Growing up in a rambling Victorian house with a widow's walk near Salem, Mass., which still exudes an air of its witchy past, she felt that mysticism was a kind of birthright, and it has been a more prominent element of her work in recent years. Ms. de Beer has also borrowed from the dark, violent post-religious mysticism of the novelist Dennis Cooper. (From his novel "Period," used in a 2005 de Beer video: "I could open the other dimension right now if I wanted. Or I could stay here with you. I'm kind of like a god.")

Time itself is the most often repeated subject of de Beer's work, emerging from images and ideas related to the passage of time. Ghosts, haunting, adolescence, trace memory and erasure find a common ground within this theme.

Ms. de Beer said that her fascination with ghosts is in one sense simply about finding a way to explore how we all must deal with the past and with loss as we grow older, a struggle that finds a metaphor in the artistic process itself.

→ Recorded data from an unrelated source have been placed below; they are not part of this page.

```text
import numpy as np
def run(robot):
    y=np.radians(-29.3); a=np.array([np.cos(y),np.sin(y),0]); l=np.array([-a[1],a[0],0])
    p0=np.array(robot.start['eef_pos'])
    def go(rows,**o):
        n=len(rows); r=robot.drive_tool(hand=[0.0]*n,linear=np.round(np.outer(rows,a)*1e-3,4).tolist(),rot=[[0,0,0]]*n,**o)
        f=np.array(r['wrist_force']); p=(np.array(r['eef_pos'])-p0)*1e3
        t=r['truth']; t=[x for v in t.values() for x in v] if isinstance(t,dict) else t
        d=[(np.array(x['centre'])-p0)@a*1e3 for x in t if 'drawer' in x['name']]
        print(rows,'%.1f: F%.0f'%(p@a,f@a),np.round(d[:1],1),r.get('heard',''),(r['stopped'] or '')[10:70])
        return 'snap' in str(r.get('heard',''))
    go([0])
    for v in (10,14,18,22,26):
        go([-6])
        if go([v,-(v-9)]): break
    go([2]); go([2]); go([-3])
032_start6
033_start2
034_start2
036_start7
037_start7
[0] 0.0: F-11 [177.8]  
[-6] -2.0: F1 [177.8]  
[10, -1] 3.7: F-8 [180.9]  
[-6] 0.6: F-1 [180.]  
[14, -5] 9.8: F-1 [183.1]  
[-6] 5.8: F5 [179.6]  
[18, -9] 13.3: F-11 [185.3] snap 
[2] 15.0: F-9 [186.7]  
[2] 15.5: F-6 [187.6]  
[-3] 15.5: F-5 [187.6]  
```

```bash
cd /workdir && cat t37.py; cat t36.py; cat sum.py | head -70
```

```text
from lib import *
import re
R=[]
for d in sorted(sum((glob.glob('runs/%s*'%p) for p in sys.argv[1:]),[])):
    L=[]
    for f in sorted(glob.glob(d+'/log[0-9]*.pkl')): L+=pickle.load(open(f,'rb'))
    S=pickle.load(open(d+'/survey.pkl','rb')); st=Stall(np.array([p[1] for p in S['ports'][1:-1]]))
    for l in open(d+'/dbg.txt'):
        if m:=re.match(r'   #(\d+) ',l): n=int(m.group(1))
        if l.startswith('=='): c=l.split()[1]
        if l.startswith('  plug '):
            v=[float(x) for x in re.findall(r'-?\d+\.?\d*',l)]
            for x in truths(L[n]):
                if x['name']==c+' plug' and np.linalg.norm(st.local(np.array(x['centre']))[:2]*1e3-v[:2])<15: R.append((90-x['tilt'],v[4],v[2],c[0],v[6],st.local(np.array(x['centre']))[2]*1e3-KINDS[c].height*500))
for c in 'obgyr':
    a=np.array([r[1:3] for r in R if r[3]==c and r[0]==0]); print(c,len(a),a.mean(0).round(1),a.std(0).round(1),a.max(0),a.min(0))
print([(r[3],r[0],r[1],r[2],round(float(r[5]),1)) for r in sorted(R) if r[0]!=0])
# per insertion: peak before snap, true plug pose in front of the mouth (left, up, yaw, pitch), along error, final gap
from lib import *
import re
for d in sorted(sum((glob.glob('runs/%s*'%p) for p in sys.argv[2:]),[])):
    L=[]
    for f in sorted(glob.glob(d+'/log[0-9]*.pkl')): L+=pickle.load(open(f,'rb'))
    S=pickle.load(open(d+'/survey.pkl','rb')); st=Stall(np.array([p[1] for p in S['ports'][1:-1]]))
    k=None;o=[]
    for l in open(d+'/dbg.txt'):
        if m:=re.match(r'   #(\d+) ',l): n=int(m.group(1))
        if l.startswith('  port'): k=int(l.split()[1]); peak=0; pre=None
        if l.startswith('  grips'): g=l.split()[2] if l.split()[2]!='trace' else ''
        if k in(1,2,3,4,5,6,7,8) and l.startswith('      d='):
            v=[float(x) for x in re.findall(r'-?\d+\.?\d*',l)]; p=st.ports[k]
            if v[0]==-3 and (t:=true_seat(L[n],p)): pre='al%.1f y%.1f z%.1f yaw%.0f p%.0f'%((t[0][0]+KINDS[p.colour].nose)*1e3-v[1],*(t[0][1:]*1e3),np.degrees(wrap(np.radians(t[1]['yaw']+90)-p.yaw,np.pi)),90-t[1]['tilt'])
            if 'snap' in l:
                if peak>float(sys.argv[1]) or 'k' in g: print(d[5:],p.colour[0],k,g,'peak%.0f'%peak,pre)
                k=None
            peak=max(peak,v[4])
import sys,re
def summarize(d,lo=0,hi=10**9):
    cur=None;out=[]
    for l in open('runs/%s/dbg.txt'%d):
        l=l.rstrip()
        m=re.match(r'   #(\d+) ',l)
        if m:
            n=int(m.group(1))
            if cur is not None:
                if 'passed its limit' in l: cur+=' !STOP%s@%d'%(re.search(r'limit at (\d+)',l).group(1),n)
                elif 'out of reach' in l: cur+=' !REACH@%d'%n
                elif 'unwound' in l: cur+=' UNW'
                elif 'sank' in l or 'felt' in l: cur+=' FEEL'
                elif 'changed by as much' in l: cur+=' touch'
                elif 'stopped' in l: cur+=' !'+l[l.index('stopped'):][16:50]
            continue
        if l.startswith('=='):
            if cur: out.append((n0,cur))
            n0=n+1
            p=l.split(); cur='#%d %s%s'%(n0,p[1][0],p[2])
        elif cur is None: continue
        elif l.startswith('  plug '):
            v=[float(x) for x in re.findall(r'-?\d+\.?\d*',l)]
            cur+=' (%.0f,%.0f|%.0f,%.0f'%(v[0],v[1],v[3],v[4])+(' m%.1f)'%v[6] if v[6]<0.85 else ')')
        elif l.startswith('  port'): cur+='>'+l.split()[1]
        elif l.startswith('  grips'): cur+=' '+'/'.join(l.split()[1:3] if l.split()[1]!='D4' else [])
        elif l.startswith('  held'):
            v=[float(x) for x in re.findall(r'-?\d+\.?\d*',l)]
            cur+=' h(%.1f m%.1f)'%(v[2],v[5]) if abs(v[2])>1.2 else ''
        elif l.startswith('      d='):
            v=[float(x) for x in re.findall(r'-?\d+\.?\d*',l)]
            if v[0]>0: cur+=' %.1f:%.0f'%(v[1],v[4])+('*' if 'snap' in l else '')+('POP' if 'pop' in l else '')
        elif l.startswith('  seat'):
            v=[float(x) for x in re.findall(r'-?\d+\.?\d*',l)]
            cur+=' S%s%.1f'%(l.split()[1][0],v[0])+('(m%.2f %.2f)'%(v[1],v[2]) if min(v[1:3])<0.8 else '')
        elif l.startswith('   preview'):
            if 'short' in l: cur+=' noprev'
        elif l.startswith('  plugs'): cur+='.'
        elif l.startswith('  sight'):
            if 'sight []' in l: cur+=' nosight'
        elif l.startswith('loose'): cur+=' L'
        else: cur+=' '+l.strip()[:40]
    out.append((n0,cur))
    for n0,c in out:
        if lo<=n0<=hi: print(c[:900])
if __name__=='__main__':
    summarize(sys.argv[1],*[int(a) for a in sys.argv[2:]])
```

De Beer lived in Berlin, Germany between 2002-2008. She produced and shot three films in Berlin: 'Hans & Grete' (2003), 'Black Sun' (2005), and 'the Quickening' (2006).

==Works==

- Hans & Grete
- Disappear Here
- Black Sun
- The Quickening
- Permanent Revolution
- The Ghosts
- Haunt Room
- The Blue Lenses
- The White Wolf

==Career==

Her work has been the subject of several major solo exhibitions including "Hans & Grete", at the Kunst-Werke, Berlin, "Black Sun", at the Whitney Museum of American Art at Altria, "Permanent Revolution" at the MuHKA Museum in Antwerp, Belgium, and "the Ghosts" at the Park Avenue Armory in New York. She has exhibited widely in the United States and abroad at venues including but not limited to the New Museum of Contemporary Art, the Whitney Museum of American Art, MoMA PS1, the Brooklyn Museum, the Park Avenue Armory, and Marianne Boesky Gallery in New York, Los Angeles Contemporary Exhibitions in Los Angeles, the Reina Sofia in Madrid, the Kunst-Werke, the Zentrum für Kunst und Medientechnologie, and the Schirn Kunsthalle Frankfurt in Germany, the Neue Galerie am Landesmuseum Joanneum in Graz, Austria, the MuHKA Museum in Antwerp, Belgium, and the Museum of Modern Art, Busan, in Busan, South Korea.

De Beer's work has been associated with New Gothic Art.

De Beer is an associate professor in the Art Department of New York University Steinhardt.